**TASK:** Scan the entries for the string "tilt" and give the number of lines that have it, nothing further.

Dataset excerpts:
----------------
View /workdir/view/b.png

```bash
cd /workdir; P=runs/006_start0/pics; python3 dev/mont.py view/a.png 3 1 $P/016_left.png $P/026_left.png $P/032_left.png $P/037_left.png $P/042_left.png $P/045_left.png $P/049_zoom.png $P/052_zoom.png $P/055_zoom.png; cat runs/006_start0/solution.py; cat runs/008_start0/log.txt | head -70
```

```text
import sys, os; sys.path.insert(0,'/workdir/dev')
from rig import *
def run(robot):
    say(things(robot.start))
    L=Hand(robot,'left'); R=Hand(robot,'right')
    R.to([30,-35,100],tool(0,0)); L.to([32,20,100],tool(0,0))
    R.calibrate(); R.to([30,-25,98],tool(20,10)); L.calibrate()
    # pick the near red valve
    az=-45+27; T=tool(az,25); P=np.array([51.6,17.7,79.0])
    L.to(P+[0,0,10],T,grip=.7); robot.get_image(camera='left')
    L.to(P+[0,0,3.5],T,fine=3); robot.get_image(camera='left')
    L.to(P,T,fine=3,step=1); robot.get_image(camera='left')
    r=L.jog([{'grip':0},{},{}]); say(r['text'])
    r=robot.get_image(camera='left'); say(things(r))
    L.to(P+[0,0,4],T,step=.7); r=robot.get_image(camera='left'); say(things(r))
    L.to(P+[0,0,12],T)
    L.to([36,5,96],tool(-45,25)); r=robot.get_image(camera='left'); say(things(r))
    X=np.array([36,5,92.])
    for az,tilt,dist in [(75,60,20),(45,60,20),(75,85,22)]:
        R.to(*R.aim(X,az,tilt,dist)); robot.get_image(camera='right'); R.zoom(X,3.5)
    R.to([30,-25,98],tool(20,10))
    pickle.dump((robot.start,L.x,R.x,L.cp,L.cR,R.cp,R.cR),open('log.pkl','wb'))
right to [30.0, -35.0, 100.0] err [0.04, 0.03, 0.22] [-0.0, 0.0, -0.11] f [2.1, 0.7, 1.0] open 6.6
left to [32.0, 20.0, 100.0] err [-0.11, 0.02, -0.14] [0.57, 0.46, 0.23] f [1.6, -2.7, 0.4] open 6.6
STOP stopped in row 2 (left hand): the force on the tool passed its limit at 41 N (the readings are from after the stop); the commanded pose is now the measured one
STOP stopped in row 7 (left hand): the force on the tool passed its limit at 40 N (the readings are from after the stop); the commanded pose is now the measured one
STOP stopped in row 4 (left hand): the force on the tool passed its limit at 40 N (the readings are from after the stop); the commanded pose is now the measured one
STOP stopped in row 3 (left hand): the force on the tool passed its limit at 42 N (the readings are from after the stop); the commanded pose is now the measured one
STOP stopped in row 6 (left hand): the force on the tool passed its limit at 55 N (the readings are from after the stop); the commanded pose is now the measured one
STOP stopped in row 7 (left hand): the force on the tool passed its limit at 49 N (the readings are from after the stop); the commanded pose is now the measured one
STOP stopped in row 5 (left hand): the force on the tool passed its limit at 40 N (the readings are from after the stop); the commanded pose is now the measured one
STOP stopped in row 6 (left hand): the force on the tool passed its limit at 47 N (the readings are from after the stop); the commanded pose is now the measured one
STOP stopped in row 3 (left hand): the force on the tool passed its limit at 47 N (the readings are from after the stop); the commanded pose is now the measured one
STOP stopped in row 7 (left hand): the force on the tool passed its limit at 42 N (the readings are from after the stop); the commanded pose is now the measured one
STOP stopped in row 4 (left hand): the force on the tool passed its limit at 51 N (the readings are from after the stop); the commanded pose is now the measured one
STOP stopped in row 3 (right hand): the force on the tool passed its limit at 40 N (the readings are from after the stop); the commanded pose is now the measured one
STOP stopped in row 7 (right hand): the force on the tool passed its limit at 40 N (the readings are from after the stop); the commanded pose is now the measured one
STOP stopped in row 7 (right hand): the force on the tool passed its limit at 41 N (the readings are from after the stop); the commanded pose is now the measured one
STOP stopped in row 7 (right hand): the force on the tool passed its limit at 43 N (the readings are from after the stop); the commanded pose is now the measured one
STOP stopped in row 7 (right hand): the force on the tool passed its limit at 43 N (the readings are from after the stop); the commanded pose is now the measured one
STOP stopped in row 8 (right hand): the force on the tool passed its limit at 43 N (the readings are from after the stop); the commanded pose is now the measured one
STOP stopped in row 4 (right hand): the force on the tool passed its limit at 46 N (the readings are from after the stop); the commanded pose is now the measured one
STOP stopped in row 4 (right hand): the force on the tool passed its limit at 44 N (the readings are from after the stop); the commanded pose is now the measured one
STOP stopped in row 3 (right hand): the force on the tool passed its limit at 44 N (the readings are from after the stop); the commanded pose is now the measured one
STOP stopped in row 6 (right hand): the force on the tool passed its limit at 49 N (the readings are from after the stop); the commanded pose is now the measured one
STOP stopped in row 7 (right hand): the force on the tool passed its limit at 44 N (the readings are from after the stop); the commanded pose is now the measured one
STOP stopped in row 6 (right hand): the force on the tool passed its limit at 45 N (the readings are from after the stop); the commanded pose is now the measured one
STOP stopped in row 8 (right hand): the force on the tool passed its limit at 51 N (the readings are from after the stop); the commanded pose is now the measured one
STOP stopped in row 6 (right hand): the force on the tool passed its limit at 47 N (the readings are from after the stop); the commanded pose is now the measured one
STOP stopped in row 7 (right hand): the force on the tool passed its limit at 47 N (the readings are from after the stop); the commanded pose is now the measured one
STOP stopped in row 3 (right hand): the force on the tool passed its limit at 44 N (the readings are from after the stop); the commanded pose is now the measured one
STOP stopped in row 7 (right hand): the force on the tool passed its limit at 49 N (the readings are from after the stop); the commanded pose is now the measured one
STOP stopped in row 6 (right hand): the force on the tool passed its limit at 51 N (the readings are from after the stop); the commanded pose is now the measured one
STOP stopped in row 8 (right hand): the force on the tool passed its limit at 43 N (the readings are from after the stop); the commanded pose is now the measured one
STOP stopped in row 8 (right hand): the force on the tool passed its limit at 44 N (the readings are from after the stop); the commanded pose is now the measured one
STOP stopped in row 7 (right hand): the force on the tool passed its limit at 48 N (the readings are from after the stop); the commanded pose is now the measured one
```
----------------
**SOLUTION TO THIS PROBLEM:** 2